Abstract

The directly observed treatment-short course (DOTS) has been adopted in China's modern tuberculosis (TB) control programme since 1992. However, the case detection rate of TB is far below the global 70% target. The aims of this study are to analyse the healthcare-seeking experiences and economic burden of potential TB patients with more than two weeks of cough in counties with and without a DOTS project and to explore the barriers to access for potential TB patients in rural China. A cross-sectional study using questionnaire interviews was conducted in a DOTS project county (Jianhu) and a non-DOTS county (Funing) in Jiangsu Province. A total of 1,204 chronic cough hospital patients were interviewed about their care-seeking experiences. The mean patient delays were 34 and 29 days respectively in Jianhu and Funing (p = 0.070).

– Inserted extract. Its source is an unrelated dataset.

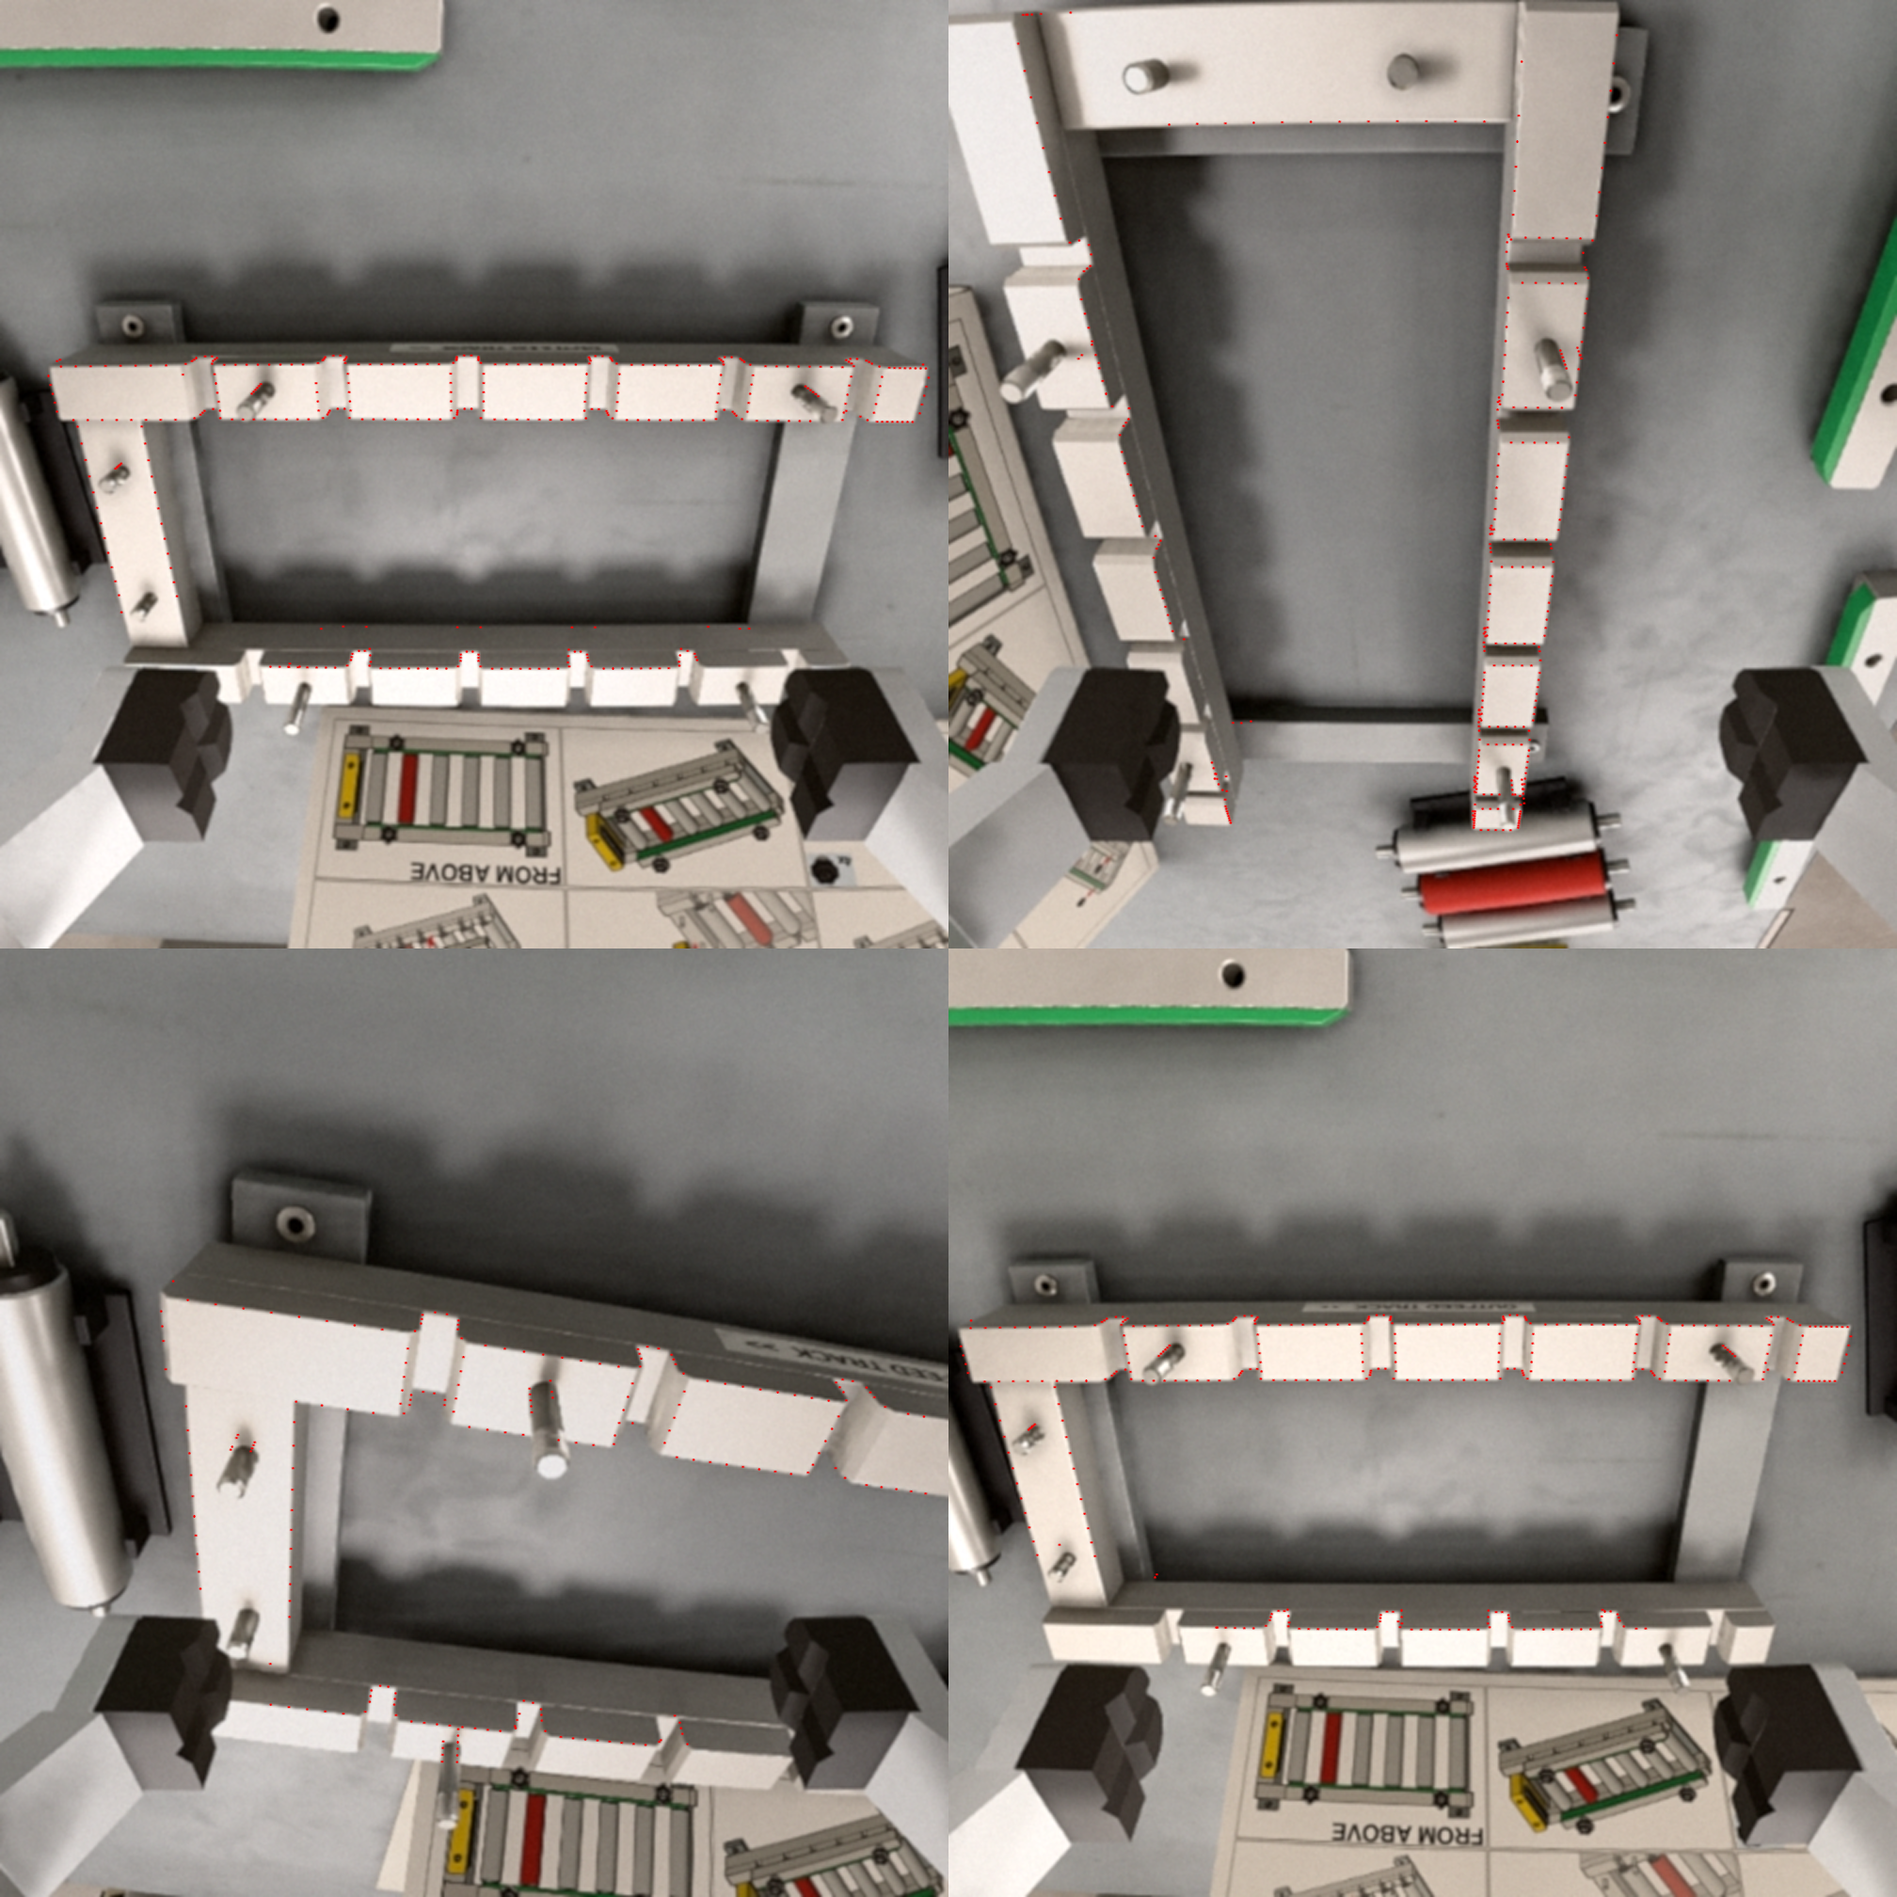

A shorter patient delay was associated with the availability of medical insurance (RR = 1.36, p<0.01). More than 97% of patients sought care in the general health system, rather than in the special TB dispensary. Only 1.8% (Jianhu) and 5.0% (Funing) of the subjects had been sputum smear tested (p<0.001). The average patient's expenditure was CNY346 in Jianhu and CNY256 in Funing (p>0.05). Potential TB patients' access to TB care needs improving under DOTS. The expenses for treatment of cough are a heavy burden for the poor. Since the low-income patients first seek care at village health stations or township hospitals for cough, it is vital to involve the general health system in the DOTS project.